Ce qui occupe le plus mes pensées c’est l’idée de cette nouvelle vie annoncée. Bien sûr, existe tout ce qui pourrait se mettre en travers du chemin, mais, comme j’en discute avec Flore, ce n’est pas la peine de s’inquiéter pour ce qui n’est pas encore ou ne sera jamais, il est toujours temps de souffrir s’il le faut, c’est idiot d’anticiper. De souffrir deux fois. Les aléas et autres épées de Damoclès de (ainsi va) la vie mis de côté, je peux imaginer que dans quelques mois mon quotidien ne sera plus le même. Ce n’est pas tant le fait en lui-même qui me fait réfléchir mais le fait de le savoir. Avec l’expérience des choses que l’on acquiert forcément avec les années – que l’on soit bon ou mauvais élève, que l’on apprenne et comprenne ou pas les leçons, nos points de vue se déplacent. A l’aulne de l’expérience donc, je sais que ce changement sera différent de tout ce que je peux imaginer, que jamais la réalité n’est conforme à ce que l’on a projeté. Je ne peux ignorer que ma vie va changer, d’autres présents et d’autres projets naîtront de cet autre environnement, c’est obligé. Mais impossible de l’appréhender réellement.
Je prends donc les choses au jour le jour, et les partage avec les amis.

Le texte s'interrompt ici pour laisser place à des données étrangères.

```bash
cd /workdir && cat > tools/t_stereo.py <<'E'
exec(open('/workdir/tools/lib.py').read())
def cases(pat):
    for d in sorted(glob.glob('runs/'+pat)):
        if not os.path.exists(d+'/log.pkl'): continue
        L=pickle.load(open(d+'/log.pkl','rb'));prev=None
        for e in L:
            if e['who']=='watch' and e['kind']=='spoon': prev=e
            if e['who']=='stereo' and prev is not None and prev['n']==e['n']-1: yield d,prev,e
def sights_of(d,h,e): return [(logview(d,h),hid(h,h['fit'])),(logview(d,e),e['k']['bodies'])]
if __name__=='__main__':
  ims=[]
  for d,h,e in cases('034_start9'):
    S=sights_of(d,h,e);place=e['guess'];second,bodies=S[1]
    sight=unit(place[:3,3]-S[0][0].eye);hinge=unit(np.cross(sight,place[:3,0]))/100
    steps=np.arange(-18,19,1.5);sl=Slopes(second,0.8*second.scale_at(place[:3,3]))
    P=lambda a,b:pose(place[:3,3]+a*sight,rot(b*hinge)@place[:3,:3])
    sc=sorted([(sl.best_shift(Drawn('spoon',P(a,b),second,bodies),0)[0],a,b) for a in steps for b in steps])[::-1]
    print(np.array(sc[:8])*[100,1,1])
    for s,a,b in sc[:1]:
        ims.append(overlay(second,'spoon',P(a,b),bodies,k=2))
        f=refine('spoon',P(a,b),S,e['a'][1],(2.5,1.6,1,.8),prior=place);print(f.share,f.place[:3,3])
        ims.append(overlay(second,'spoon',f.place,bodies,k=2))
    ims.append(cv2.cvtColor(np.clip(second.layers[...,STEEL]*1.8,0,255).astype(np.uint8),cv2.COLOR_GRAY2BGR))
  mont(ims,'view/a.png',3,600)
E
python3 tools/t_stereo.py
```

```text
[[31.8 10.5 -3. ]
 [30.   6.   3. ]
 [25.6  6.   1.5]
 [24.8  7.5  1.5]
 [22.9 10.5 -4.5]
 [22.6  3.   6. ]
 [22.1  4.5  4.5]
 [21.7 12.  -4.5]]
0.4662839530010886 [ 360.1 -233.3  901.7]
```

Aux tablées parfois on parle des parents. Tous avec un certain nombre d’heures de vol, la plupart, il faut regarder les choses en face, avec des cheveux blancs – visibles ou non, et quelques fausses dents, nous parlons de nos parents comme des adolescents qui se confient. Là encore, tous les schémas sont différents. Ligne temporelle oblige, peu de nos ascendants sont encore vivants. Il se dit que les morts ne meurent que lorsque plus personne ne se rappelle d’eux. C’est peut-être pour ça qu’on les évoque parfois. La Castafiore a encore sa mère, joueuse de loto invétérée, qui mène son monde à la baguette. Aziza aussi, sa mère fait partie de la bande, elle est là parfois aux tablées, discrète, bienveillante, elle s’assied souvent dans un coin, cependant pas la dernière à rire de nos blagues. Elle rajeunit depuis qu’elle est venue vivre dans le quartier. La Nine a encore ses deux parents, octogénaires, ils habitent dans le même hameau qu’elle, comme toute sa famille depuis le quinzième siècle. Elle nous fait rire et nous attendrit quand elle raconte comme sa mère est encore jalouse de celle qui tournait autour de son père, avant qu’ils se fiancent, il y a soixante ans. Elles ont toutes les trois la possibilité chaque jour de dire Maman ou Papa, la vie change un peu de ton quand ces mots ne font plus partie de votre vocabulaire. Une situation universelle – quand l’ordre des choses est respecté, un jour on n’est plus l’enfant de personne. Ils donnent la vie et apprennent la mort. Mais on n’est jamais assez grand pour s’y faire tout à fait.
On voit un peu les parents quand on écoute les enfants en parler. Ceux de Lady S., plus brillants l’un que l’autre, séjournant dans le monde entier, s’aimaient tant qu’il y avait peu de place pour elle et son frère. Les parents de Clément, étaient artistes comme lui. Quand Bulle parle des siens, c’est toujours avec reconnaissance et admiration. La mort prématurée du père de Weber l’a forgé solide comme il est. Je raconte aussi, mes parents qui ne s’aimaient pas, comme je n’ai jamais entendu ma mère dire quelque chose de positif de mon père, même vingt ans après qu’il soit mort. Tryphon appelle la sienne, qui vit encore, par son prénom, il dit qu’il l’a toujours appelée ainsi. Enfin, voilà, chacun a son histoire, chacun est issu de deux individus qui lui resteront toujours au fond mystérieux. En passant par leur âges, on comprend mieux qui ils étaient et ce que cela a impliqué pour nous, mais personne ne saura jamais vraiment ce que charrie son sang ou son histoire. Sans compter les secrets de famille, dont nous ne savons rien par définition. Parfois on subodore, mais ça s’arrête là, la mémoire en est effacée avec ceux qui les détenaient.
J’aurais bien aimé présenter Weber à ma mère, elle l’aurait aimé aussi, je la vois me dire avec un pétillement dans le regard et ses mots à elle : c’est un drôlement bel homme, et il a de l’éducation.
Il m’arrive encore de temps en temps d’avoir l’impulsion de l’appeler, je me souviens de son numéro de téléphone, il me faut un centième de seconde pour ajuster l’espace temps et me souvenir qu’il y a plus de dix ans qu’elle a rejoint la terre de nos ancêtres.
J’aime bien, qu’elle existe encore, même si c’est pour un centième de seconde.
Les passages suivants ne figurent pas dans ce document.